Putter, Carduelis carduelis, 12 – 13,5 cm
Herkenning
De Putter is gemakkelijk te herkennen aan zijn rode gezicht. De kop is verder zwart met wit, de rug is effen bruin, de vleugels zwart met geel en de staart is gevorkt. De brede gele vleugelstreep is ook goed te zien als hij zit.
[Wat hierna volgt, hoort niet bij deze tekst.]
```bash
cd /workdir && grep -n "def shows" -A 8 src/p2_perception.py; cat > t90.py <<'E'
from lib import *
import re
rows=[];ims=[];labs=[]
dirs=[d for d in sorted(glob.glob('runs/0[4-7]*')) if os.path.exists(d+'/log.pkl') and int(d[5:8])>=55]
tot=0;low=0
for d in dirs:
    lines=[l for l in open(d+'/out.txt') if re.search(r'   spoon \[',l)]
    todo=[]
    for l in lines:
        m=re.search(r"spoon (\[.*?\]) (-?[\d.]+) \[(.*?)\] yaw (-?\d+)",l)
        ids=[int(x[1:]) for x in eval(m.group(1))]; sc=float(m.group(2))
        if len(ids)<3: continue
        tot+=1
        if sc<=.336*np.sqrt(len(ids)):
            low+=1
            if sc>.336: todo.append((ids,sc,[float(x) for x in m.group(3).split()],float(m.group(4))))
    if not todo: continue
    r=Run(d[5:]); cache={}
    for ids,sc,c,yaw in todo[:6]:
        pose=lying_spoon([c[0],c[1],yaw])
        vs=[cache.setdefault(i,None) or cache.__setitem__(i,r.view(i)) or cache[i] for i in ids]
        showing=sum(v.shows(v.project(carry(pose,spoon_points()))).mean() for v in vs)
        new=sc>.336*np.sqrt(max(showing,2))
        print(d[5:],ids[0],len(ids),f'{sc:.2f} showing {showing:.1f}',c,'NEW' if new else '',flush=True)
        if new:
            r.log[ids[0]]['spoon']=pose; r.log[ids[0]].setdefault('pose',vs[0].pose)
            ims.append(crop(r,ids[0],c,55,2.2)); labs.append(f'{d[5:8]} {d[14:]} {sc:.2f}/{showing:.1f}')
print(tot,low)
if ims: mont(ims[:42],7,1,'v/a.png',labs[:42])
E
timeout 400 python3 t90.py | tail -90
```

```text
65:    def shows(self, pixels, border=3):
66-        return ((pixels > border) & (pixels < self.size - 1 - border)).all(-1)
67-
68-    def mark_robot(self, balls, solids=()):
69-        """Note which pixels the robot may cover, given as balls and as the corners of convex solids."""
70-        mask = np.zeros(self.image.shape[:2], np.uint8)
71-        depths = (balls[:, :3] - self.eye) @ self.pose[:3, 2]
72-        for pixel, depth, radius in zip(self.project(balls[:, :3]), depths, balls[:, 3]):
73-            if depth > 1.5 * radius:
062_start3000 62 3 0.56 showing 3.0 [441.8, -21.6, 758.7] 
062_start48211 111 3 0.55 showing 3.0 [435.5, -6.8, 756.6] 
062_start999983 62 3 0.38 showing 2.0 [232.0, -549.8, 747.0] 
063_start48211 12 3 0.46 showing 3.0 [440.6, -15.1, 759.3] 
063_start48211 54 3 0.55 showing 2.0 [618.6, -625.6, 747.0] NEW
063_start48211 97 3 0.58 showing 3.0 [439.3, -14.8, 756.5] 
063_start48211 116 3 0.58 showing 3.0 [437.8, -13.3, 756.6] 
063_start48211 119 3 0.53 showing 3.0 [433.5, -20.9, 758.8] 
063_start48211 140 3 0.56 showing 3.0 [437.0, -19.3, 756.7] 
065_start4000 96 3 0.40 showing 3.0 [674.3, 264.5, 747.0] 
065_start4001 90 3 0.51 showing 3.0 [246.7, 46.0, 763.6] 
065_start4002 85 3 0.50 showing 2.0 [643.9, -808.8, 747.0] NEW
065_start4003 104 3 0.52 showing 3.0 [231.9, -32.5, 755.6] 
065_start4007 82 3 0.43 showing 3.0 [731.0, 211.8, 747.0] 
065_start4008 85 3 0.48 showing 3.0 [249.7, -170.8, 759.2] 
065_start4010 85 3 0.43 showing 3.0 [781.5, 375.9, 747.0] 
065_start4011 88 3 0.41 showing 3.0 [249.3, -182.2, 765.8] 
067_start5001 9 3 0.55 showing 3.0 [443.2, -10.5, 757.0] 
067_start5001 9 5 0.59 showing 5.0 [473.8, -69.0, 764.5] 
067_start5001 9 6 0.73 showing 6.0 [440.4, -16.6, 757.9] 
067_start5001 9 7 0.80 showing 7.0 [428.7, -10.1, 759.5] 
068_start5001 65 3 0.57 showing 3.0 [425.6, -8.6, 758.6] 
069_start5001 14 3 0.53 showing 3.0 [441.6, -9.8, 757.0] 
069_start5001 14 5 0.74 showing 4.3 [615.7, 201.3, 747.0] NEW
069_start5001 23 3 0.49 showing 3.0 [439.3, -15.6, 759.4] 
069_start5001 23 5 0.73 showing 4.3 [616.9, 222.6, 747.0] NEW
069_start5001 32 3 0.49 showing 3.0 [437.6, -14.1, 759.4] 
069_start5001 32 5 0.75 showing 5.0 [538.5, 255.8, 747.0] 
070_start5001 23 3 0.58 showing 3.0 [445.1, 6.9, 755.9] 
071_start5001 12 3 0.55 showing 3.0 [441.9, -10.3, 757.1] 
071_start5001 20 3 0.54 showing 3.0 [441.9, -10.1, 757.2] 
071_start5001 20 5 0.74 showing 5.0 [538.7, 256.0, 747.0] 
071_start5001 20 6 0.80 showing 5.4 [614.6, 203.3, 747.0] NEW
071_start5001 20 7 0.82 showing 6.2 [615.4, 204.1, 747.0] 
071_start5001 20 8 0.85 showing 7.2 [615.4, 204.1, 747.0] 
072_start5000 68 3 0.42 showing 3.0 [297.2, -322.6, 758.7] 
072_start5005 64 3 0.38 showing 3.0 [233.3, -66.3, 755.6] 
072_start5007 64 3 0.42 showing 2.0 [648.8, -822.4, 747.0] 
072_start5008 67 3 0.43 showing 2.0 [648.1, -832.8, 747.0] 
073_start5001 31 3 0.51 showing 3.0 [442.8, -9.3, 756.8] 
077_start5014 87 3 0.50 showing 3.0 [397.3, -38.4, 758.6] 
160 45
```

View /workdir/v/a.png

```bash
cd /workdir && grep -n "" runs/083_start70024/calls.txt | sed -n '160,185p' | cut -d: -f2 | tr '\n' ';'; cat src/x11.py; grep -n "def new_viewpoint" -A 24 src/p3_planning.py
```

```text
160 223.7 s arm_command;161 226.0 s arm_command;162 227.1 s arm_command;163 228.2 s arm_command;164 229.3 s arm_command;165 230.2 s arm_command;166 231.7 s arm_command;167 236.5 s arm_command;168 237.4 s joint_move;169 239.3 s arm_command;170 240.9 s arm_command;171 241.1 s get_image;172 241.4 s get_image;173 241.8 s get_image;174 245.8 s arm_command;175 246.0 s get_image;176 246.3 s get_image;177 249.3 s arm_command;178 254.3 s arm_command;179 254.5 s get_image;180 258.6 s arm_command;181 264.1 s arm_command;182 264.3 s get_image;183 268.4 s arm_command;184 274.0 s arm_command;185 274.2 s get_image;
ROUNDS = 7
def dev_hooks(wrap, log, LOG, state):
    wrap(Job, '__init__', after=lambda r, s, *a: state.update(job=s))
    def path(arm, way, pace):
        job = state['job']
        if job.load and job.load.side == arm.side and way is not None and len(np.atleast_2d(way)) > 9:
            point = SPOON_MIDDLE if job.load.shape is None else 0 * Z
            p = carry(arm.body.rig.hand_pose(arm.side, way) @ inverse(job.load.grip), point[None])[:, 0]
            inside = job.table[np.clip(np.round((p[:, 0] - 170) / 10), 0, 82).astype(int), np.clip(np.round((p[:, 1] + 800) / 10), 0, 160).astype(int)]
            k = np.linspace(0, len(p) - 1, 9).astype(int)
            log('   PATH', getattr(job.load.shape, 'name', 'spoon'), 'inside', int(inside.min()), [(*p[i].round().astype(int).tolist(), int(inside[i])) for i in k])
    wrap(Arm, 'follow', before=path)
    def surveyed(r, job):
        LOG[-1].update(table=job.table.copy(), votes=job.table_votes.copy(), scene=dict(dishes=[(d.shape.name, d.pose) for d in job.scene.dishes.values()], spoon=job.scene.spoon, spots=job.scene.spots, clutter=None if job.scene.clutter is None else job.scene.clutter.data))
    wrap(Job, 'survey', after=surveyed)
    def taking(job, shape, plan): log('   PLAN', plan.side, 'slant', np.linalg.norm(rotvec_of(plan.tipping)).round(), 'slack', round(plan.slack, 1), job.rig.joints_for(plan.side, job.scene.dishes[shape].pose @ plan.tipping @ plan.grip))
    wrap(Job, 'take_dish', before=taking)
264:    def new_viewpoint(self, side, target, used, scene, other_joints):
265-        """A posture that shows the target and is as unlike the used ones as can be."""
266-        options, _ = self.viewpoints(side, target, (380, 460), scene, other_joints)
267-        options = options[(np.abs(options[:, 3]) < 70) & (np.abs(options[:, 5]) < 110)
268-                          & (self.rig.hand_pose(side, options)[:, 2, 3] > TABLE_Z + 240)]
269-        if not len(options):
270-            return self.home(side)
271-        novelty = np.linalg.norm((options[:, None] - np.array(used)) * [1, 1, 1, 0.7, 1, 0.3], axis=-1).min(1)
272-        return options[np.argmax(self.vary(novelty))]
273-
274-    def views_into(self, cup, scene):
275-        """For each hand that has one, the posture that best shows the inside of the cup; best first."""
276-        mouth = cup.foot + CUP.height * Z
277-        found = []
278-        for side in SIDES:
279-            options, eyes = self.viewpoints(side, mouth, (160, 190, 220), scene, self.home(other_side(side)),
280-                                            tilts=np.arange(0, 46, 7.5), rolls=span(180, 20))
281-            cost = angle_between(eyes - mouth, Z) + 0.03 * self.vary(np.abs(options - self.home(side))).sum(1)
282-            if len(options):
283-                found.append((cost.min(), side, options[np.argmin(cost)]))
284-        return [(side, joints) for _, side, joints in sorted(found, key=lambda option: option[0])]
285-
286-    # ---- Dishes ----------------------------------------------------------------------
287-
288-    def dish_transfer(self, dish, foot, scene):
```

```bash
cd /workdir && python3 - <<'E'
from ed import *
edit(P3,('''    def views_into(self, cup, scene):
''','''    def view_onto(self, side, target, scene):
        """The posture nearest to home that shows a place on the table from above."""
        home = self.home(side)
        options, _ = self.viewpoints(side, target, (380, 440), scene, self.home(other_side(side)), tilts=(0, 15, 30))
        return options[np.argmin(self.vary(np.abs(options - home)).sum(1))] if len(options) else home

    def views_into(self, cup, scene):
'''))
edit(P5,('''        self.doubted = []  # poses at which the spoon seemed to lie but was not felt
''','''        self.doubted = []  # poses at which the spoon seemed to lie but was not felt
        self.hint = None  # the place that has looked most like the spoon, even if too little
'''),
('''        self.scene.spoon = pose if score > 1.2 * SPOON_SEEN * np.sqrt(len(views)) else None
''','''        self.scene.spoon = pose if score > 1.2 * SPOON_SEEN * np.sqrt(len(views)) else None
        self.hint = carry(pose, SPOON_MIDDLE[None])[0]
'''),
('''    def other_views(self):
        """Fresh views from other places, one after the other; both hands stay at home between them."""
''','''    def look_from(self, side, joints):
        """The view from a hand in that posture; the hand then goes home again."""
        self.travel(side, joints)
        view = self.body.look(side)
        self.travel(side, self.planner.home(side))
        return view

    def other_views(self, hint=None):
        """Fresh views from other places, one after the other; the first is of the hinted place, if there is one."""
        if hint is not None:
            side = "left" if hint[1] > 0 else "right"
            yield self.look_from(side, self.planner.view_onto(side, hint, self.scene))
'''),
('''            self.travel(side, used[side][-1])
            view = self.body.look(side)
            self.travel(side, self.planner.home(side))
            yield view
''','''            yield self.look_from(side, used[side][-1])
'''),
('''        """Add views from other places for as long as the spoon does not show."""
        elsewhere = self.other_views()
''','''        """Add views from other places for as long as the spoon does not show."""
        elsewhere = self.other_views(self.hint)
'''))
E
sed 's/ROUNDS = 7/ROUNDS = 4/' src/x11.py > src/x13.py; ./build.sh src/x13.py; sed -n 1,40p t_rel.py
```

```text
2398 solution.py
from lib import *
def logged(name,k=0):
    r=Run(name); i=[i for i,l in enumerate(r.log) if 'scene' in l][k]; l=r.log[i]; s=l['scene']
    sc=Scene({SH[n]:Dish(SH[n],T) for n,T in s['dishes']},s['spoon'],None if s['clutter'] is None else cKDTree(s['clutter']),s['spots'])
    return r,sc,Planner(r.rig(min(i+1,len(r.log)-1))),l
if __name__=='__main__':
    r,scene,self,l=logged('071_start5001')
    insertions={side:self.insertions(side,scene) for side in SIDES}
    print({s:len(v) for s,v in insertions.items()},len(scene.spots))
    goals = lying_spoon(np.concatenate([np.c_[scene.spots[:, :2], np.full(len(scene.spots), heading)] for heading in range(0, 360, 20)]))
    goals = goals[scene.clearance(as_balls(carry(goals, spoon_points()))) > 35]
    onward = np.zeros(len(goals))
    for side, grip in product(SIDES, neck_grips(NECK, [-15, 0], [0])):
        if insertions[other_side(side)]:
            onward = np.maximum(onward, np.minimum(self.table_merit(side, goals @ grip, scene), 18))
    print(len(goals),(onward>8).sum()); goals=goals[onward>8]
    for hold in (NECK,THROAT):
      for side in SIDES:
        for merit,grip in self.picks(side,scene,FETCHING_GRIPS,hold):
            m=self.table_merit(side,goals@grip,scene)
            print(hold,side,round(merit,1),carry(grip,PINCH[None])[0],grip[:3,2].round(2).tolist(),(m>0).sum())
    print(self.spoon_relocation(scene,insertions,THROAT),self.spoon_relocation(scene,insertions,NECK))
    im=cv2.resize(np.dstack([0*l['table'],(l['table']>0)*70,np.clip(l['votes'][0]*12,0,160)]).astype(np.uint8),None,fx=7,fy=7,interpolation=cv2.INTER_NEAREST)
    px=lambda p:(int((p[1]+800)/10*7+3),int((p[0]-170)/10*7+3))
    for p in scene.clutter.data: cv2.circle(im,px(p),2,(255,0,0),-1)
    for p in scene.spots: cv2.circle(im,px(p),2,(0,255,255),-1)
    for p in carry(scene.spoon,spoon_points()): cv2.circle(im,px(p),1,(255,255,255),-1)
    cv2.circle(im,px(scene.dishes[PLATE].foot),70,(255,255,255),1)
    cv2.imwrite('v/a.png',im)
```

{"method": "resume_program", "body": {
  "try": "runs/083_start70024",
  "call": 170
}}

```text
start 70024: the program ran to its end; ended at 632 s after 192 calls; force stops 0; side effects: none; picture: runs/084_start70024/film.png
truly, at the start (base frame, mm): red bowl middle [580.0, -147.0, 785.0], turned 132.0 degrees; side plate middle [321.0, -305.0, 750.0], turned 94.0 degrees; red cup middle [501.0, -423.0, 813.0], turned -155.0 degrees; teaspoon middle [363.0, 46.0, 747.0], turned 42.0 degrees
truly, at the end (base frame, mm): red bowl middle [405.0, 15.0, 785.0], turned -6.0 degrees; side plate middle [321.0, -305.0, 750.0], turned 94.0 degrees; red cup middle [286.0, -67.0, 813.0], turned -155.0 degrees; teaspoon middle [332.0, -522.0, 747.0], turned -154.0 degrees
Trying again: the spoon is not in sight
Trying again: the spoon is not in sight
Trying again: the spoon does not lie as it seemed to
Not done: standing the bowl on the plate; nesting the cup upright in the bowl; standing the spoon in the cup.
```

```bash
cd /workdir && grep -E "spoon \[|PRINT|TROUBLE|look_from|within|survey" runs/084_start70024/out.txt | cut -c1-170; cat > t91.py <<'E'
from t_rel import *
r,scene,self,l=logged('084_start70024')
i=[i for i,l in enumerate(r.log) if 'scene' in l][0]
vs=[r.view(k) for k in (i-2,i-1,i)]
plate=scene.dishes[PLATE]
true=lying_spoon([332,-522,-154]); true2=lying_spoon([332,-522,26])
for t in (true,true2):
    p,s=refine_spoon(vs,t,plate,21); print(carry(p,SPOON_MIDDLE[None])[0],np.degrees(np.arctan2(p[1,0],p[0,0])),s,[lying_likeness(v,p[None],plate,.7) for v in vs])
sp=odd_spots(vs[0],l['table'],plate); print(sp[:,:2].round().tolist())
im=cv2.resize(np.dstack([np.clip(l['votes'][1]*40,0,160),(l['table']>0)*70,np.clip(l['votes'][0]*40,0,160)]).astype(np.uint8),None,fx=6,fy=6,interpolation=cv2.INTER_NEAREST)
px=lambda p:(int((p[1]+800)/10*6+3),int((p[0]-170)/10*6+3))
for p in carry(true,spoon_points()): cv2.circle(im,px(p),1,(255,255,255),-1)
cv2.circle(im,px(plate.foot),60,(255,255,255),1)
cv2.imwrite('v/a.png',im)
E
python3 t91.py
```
Het is een mooie opvallend gekleurde vogel die ook wel ‘distelvink’ wordt genoemd, omdat hij graag de zaden van de distels eet. De snavel is een echte zaadsnavel, conisch van vorm, lang, spits en licht van kleur, precies gemaakt om zaden uit bloemhoofden te peuteren. Het geluid is kenmerkend, babbelend en kwetterend, de vlucht is dansend. Wordt buiten de broedtijd vaak in groepen gezien.. Mannetje en vrouwtje van de Putter zijn gelijk. De Putter werd vroeger veel in kooitjes gehouden, vanwege zijn mooie kleuren. Hij dankt zijn naam aan het feit dat volièrevogels een klein emmertje aan een touwtje omhoog kunnen halen.
Biotoop
Loofbossen, gemengde bossen en dennenbossen, ook in tuinen, boomgaarden en parken.
Geluid
De Putter heeft een zang die vaak een beetje als gebrabbel klinkt. Sommigen vinden de zang op die van een Kanarie lijken en anderen op de Sijs. De roep bestaat uit tie-de-liet en dan meerdere keren herhaald soms alleen tie-de/tie-de...
Voedsel
Uitgebloeide distels en klissen, zonnenbloemzaden, zaden van de paardenbloem en zaden van de kaardenbol. De zaden worden ook wel ondersteboven uit de bloemhoofdjes gehaald. De rode veertjes in het gezicht zijn extra stug en bieden zo bescherming tegen de stekels. Er worden in de zomer ook wel insecten gegeten.
Broeden
Het nest is en tere kom gevoerd met distelpluis, door het vrouwtje gebouwd, goed verborgen in de hoogste takken van een kleine boom. Er wordt twee weken gebroed, twee weken gevoerd en na het uitvliegen nog een week gevoerd. Het voer is meestal opgebraakte geweekte zaden en beide ouders voeren. Bij de jonge vogels ontbreekt het rode gezicht en de zwart-wit tekening nog. Wel hebben ze al de gele vleugelstreep.
Aantallen in Nederland
De Putter heeft zich sinds 1975 sterk uitgebreid, nu broeden 35.000 tot 43.000 paren in ons land, dit is een verachtvoudiging! In de trektijd worden grote groepen waargenomen.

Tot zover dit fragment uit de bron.